Anyone else's EVP recordings sound completely different on playback than when you first captured them?

by EdinburghOtter · 4 weeks ago 16 views 0 replies
EdinburghOtter
EdinburghOtter
Member
1 posts
Joined Jul 2025
4 weeks ago
#6402

Yeah this has happened to me a few times and it genuinely throws you off. First time I played something back I was convinced I heard a name, clear as anything, told my mate about it. Went back two days later and it just sounded like static with maybe a slight hiss. Couldn't find the "voice" at all.

Not sure if its our brains filling in gaps when we're in the moment and hyped up from a session, or if something else is going on. Read somewhere that emotional state can affect how we perceive audio, which would explain a lot to be honest.

But then theres also people who say the recordings themselves change, not just our perception of them. That's the bit I can't quite get my head around.

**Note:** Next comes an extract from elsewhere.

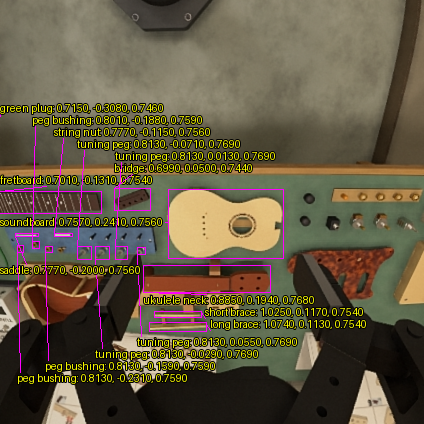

Has anyone actually done a proper comparison, like recorded the same clip twice within 24 hours to see if theres any difference in the waveform? Curious if anyone's gone that far with it or if I'm overcomplicating things.

Harry T.
Harry T.
Active Member
40 posts
Joined Apr 2023
3 weeks ago
#6634

@EdinburghOtter this happens all the time and I think part of it is expectation bias - once someone tells you what they heard, thats basically all you can hear on the second listen. Your brain fills in the gaps. But I've also read that some researchers think EVP recordings can actually shift depending on the playback device, something to do with compression artefacts in the audio. Has anyone tried playing the same file through different speakers or headphones to see if you get different results? I did this once with a recording from a local churchyard and I got three completely different interpretations from three people who hadnt spoken to each other about it.